The Sixers won more than 50 games for the second season in a row. It’s the first time that’s happened in more than three decades, and yet civic confidence is waning. It’s only one game—everyone around here keeps repeating that to each other, like a parochial Gregorian chant—but there’s genuine cause for concern with the Sixers right now. Embiid’s questionable health alone is reason to worry. Beyond that, Philly is facing a team whose chemistry has the Sixers looking like a pack of strangers in comparison. It’s not just optics, it’s reality: The starting five of Simmons, Redick, Butler, Harris, and Embiid played only 10 regular-season games together. They went 8-2 in that stretch and had a 119 offensive rating and a 101.4 defensive rating, according to NBA.com/Stats, which would make them the best five-man lineup in the league by a wide margin if only we could overlook that they averaged just 16.1 minutes per game as a unit. In the run-up to the series, the Philly media and fans did a lot of hand-wringing about the team not knowing how to play together yet. That initially felt like the usual provincial fatalism—this city has led the league in that metric for as long as I can remember—but after Saturday, it’s hard to blame people for fretting.

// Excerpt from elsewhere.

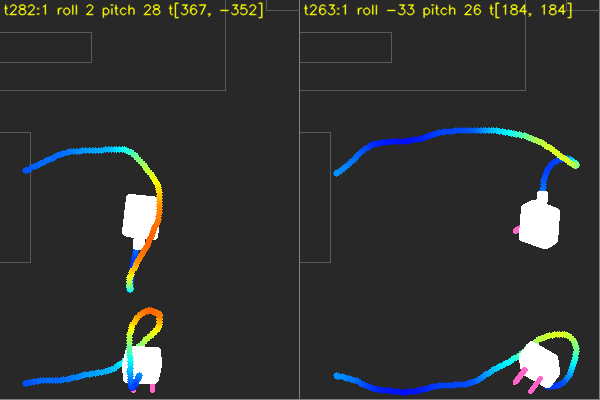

The Sixers haven’t been shy about their expectations for this season. They publicly declared their “window is now.” That’s obviously what the Butler and Harris trades were about. And they came into their first-round series as the heavy favorites to advance. ESPN’s predictive model gave the Nets roughly one shot in four to beat the Sixers. FiveThirtyEight was even less bullish on Brooklyn and had the Nets’ odds of advancing at 6 percent. I don’t think anyone around here is feeling too good about those forecasts now.

Before the Sixers hosted the Nets on Saturday, Brown predicted the series would be “a fistfight.” Atkinson thought that was amusing when the remarks were relayed to him.

“The head coach of Philly saying that doesn’t surprise me,” Atkinson quipped in what he meant to be some very light, good-natured teasing of the town. Atkinson had a good laugh at that—and then he and the Nets had another in Game 1. A few of them, actually. When Redick fouled out with more than five minutes left (he had one more foul in the game than he had points), Russell was delighted. He smiled and waved goodbye to Redick. The crowd was less enthused about any of the evening’s proceedings.

I bet Al is pretty angry right about now.